La tragédie est parfois visible à l’oeil nu, comme l’illustre une canalisation à l’est de Bagdad filmée par l’AFP, déversant une eau verdâtre à l’odeur nauséabonde dans le fleuve de Diyala.

Cependant, l’Unicef assure que “le gouvernement irakien s’engage à améliorer la qualité de l’eau”.

L’organisation mentionne un plan ministériel sur trois ans visant à “renforcer le système de distribution et d’assainissement de l’eau”, notamment grâce à des “contrôles de qualité”, pour garantir “un accès à une eau potable sans danger, en particulier pour les communautés les plus vulnérables.”

En partenariat avec l’Unicef, la Cité médicale, complexe hospitalier d’État de Bagdad comprenant 3000 lits, vient d’inaugurer une station d’épuration.

La première phase a permis d’installer trois unités, chacune traitant 200 mètres cubes d’eau par jour. Quatre autres unités de 400 mètres cubes seront achevées “d’ici deux mois”, précise un responsable de la Cité, Aqil Salmane.

“Une fois traitée, l’eau pourra être utilisée pour arroser les jardins de la Cité médicale et alimenter les citernes des pompiers”, ajoute-t-il.

Auparavant, ces eaux usées étaient dirigées vers le tout-à-l’égout.

Plus on descend vers le sud, plus la pollution s’aggrave, explique Hassan Zouri, un habitant de la province de Dhi Qar, dans l’extrême sud de l’Irak. “Les eaux usées des autres régions sont déversées dans le fleuve et l’eau qui nous parvient est polluée”, déplore-t-il. “On doit acheter de l’eau.”

Le phénomène est exacerbé par les précipitations en recul, ainsi que par la diminution du niveau des fleuves Tigre et Euphrate à leur arrivée en Irak, retenue par les barrages construits en amont chez les voisins turcs et iraniens, selon Bagdad.

“La quantité d’eau arrivant en territoire irakien a chuté, ce qui augmente la concentration en polluants”, admet le porte-parole du ministère de l’Environnement, Amir Hassoun.

Auparavant, les autorités pouvaient augmenter le débit pour diluer une eau fortement polluée, mais cette pratique est aujourd’hui quasiment impossible en raison de la nécessité d’économiser les réserves.

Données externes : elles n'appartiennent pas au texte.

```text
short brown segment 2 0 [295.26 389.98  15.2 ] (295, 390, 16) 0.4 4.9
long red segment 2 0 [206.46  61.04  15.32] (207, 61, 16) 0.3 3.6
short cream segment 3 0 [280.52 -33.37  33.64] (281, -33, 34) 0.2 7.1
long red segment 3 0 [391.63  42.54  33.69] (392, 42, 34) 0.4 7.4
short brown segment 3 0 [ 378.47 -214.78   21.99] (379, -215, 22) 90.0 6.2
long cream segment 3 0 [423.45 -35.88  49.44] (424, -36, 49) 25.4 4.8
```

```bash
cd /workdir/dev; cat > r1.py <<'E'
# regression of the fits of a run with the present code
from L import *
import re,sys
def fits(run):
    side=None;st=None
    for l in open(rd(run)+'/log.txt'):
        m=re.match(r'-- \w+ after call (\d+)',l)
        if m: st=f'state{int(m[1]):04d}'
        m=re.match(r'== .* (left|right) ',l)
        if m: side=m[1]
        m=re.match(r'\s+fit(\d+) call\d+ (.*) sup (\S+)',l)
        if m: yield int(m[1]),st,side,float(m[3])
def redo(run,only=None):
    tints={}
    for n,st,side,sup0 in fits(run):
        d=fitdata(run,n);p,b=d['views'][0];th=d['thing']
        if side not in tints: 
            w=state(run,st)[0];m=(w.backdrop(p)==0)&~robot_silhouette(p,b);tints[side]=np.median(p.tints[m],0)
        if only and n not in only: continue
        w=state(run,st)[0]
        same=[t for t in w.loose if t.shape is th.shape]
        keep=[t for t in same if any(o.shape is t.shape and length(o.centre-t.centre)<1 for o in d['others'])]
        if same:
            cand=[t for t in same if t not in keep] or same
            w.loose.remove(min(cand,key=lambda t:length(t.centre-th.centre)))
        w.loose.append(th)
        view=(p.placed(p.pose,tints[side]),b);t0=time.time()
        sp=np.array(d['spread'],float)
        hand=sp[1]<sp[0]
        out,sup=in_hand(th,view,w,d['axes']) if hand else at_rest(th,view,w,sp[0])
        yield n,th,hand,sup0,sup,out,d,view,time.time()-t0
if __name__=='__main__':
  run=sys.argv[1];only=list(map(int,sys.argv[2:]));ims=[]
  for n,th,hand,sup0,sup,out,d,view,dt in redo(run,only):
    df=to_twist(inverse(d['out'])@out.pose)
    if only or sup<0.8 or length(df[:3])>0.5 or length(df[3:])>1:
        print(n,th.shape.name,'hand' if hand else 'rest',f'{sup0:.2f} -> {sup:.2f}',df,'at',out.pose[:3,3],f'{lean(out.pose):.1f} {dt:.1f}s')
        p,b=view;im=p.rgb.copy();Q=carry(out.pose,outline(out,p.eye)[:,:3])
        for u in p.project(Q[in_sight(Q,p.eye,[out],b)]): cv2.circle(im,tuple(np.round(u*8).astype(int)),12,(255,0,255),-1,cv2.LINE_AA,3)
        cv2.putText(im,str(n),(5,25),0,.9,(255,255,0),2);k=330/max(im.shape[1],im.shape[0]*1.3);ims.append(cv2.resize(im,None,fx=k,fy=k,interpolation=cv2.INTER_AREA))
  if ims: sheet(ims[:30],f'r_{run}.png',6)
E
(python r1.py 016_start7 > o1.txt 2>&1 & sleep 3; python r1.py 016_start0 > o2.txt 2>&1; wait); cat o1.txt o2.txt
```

Outre la sensibilisation du public pour “changer les comportements individuels”, les autorités tentent d’imposer une “surveillance sévère”, selon M. Hassoun.

“Nous demandons à tous les hôpitaux d’avoir des stations de traitement des eaux”, affirme-t-il, espérant que d’ici 2024, toutes les irrégularités des établissements sanitaires auront été éliminées.